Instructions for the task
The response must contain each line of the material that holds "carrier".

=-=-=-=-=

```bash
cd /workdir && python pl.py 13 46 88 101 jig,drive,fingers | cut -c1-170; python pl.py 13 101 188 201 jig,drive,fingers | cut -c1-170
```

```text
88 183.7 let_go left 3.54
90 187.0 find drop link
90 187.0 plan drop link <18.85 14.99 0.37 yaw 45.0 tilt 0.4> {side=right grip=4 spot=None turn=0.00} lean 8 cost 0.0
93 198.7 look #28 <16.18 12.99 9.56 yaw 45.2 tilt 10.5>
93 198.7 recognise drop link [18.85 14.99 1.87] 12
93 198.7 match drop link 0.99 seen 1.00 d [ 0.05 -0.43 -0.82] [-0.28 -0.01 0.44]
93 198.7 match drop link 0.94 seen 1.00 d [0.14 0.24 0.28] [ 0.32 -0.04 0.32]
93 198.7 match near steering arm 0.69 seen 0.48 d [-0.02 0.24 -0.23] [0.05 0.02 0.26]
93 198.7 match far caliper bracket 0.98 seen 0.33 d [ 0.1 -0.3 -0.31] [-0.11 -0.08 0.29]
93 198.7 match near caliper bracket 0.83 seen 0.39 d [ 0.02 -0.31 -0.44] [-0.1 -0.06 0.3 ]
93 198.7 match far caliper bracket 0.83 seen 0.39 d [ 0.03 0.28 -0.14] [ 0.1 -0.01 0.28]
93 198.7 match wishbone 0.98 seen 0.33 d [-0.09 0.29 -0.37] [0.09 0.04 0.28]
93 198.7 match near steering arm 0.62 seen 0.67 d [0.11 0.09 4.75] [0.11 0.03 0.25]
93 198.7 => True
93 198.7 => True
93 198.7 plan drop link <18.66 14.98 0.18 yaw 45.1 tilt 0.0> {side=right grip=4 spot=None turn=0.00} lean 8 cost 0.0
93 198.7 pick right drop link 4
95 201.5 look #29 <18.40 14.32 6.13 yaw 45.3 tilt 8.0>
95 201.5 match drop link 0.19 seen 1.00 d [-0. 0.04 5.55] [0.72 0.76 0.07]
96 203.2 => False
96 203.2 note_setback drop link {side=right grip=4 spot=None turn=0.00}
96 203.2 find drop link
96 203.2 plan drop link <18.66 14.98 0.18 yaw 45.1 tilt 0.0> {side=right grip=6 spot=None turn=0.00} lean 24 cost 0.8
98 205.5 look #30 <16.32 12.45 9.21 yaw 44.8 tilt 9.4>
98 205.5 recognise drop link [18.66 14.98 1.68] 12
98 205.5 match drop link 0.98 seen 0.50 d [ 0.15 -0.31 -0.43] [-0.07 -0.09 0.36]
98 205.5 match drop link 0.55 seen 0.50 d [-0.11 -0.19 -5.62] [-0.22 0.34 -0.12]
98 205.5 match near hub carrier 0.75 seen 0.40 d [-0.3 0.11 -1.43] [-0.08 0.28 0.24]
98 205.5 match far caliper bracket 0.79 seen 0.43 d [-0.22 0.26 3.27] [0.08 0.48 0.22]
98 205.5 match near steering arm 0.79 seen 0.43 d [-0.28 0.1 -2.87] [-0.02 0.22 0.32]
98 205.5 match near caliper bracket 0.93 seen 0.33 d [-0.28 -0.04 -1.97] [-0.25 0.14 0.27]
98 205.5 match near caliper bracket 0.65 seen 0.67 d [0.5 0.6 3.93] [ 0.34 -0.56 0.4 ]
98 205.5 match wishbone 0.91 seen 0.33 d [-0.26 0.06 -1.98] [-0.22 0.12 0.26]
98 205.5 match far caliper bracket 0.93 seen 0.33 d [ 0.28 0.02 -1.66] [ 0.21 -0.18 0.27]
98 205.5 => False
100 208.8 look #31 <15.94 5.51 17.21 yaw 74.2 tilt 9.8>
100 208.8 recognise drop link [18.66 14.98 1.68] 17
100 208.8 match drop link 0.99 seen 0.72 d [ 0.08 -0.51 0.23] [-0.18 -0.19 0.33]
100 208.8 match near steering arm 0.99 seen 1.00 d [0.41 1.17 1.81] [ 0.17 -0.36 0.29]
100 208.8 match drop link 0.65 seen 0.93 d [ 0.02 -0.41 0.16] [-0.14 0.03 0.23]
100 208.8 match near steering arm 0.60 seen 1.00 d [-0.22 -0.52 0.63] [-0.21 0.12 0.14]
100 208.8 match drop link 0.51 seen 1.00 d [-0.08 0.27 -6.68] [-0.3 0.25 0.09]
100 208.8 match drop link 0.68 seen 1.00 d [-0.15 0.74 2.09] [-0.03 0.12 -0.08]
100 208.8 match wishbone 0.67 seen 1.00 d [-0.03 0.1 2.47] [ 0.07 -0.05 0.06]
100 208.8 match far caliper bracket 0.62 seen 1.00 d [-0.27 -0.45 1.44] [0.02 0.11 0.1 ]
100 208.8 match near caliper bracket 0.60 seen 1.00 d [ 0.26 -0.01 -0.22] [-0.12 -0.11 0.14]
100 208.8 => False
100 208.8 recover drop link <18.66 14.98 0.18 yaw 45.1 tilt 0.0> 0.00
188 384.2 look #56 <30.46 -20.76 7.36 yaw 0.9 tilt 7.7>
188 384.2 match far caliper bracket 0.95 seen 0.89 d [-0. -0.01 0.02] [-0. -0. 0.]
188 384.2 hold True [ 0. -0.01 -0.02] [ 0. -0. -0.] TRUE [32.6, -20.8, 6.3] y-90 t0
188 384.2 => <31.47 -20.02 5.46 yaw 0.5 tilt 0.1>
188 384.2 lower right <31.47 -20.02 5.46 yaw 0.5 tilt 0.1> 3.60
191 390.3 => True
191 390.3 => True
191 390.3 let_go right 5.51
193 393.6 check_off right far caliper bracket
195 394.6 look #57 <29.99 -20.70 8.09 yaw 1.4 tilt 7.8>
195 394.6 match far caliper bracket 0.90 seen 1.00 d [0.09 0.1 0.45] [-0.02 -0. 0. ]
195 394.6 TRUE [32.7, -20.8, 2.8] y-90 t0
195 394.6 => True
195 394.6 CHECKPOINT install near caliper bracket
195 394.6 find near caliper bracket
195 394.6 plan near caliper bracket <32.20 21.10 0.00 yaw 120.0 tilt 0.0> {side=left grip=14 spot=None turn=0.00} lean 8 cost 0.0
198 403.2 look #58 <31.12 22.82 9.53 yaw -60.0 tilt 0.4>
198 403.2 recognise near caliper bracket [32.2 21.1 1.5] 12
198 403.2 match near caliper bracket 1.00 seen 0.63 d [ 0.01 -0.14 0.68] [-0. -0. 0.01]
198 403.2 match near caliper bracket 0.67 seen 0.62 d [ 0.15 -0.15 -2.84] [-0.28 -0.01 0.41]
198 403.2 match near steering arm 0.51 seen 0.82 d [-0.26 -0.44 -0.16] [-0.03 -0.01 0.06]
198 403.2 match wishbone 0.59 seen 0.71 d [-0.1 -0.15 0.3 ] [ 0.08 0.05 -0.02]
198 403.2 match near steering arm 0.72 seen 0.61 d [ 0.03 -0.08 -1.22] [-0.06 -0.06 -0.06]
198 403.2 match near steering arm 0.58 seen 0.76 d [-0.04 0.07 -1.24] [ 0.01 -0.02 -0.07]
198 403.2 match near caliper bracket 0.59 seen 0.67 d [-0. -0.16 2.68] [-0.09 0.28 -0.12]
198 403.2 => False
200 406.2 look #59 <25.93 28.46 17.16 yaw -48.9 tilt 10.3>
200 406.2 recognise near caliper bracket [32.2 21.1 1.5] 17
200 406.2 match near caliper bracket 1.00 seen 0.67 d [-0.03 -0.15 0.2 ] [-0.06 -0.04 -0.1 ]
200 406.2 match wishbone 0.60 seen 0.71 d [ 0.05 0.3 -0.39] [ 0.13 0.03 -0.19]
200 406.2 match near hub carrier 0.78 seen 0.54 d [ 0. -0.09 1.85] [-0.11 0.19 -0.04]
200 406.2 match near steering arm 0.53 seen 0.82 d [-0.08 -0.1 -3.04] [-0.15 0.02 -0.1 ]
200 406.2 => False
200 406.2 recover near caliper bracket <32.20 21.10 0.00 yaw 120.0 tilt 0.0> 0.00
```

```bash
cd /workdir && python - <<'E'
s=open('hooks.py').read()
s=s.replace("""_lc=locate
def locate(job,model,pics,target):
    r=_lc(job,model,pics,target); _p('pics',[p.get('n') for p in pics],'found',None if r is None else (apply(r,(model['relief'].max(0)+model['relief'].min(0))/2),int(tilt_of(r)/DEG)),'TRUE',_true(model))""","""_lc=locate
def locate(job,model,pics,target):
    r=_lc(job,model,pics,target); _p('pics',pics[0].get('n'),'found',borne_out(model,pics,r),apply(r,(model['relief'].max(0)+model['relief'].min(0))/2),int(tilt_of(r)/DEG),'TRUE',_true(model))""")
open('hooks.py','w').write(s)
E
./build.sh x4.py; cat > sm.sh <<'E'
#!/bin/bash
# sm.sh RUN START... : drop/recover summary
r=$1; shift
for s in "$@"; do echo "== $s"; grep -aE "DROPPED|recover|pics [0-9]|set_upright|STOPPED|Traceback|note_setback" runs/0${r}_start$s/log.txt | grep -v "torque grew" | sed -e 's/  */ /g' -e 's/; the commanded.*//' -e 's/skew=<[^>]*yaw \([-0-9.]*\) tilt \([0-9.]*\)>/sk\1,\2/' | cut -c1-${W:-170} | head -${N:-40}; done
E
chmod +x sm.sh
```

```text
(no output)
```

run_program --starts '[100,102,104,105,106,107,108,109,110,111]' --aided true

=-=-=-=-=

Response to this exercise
98 205.5 match near hub carrier 0.75 seen 0.40 d [-0.3 0.11 -1.43] [-0.08 0.28 0.24]
200 406.2 match near hub carrier 0.78 seen 0.54 d [ 0. -0.09 1.85] [-0.11 0.19 -0.04]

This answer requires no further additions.